There’s market pressure from both sides. Utilities can be fined $350 for every certificate of solar they fall short this year, but that drops to $300 in 2014 and another $50 every two years after that.
Obviously, utilities aren’t going to pay more than the penalty, and the flood of certificates from Pennsylvania pushes that price further down once the domestic-production threshold is met. The average listed price of Pennsylvania solar certificates on the PJM bulletin board was $135.
FirstEnergy spokesman Doug Colafella said the introduction of mandates puts the whole renewable energy market out of whack, not just for Ohio producers.
Most directly, the higher cost of renewables is passed on to the customer. A typical Ohio Edison customer pays about 65 cents more per month to cover green energy.

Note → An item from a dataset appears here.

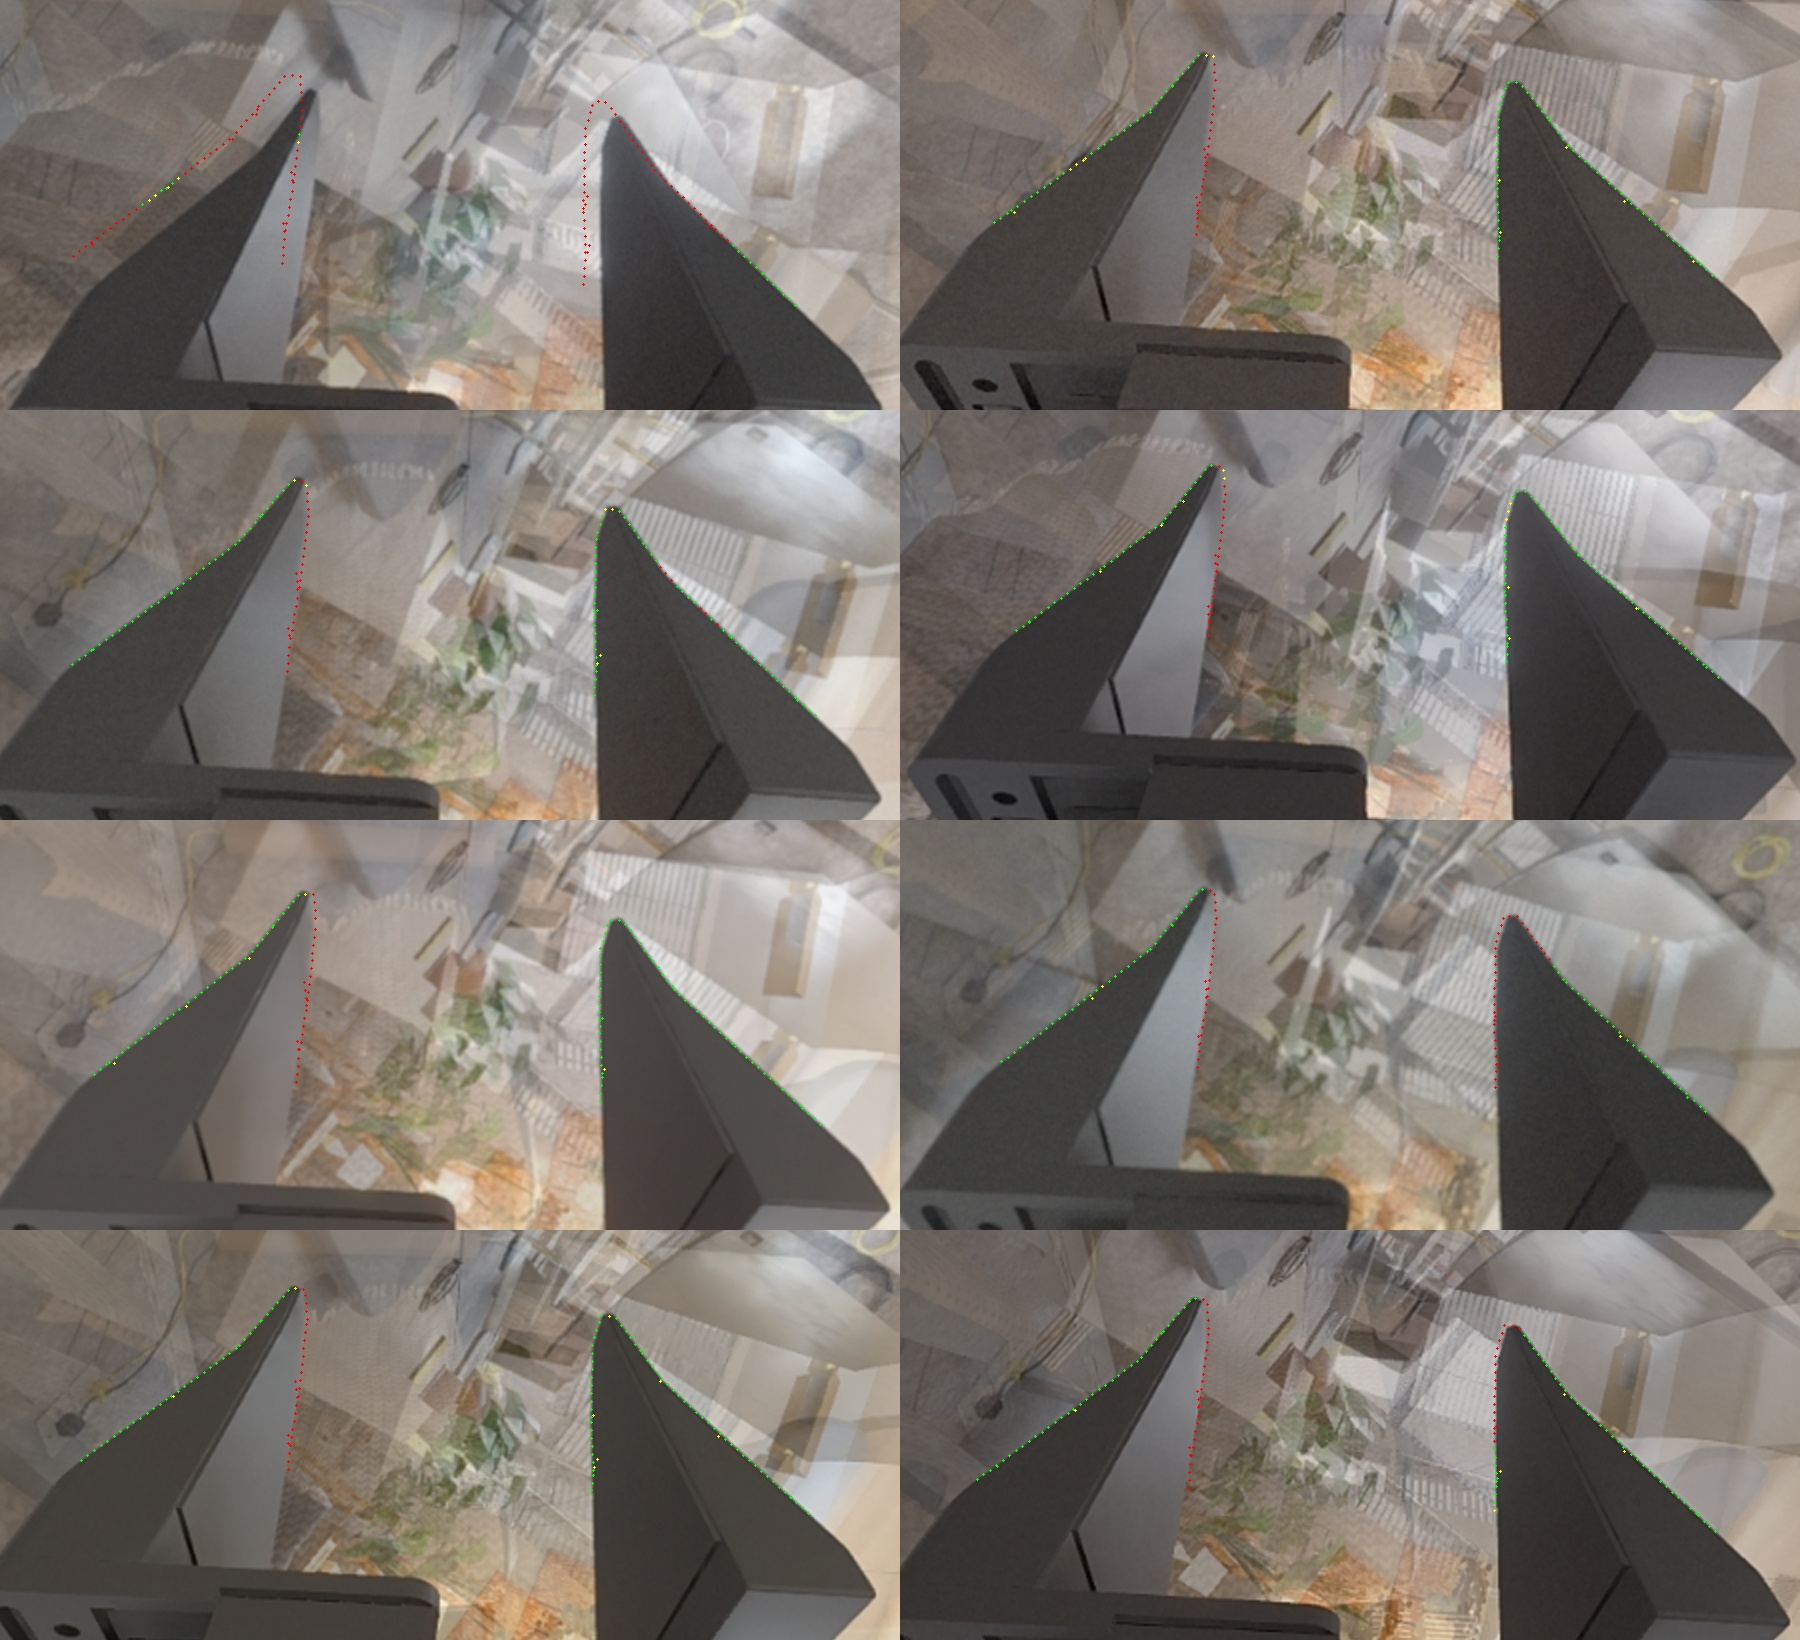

Colafella argues that the savings might even be greater if the forced investment in solar and wind was freed up for investment in natural gas, which appears to be in abundance below much of eastern Ohio.
“We simply don’t believe that further subsidies should be provided for those type of facilities,” he said of renewable energy. “We believe that will impede private investment. … The competitive market should determine what type of generation is best to serve our long-term needs.”
The Ohio Consumers’ Counsel, which advocates on behalf of residential utility customers, notes that the development of huge deposits of natural gas led to lower bills for heating during the winter and for electricity where gas-fired plants operate.
“However, (natural gas) prices could fluctuate in the future, so we should not eliminate new technologies, such as renewables, from the generation mix as these can be important for protecting consumer energy costs over the long term,” counsel spokeswoman Beth Gianforcaro said.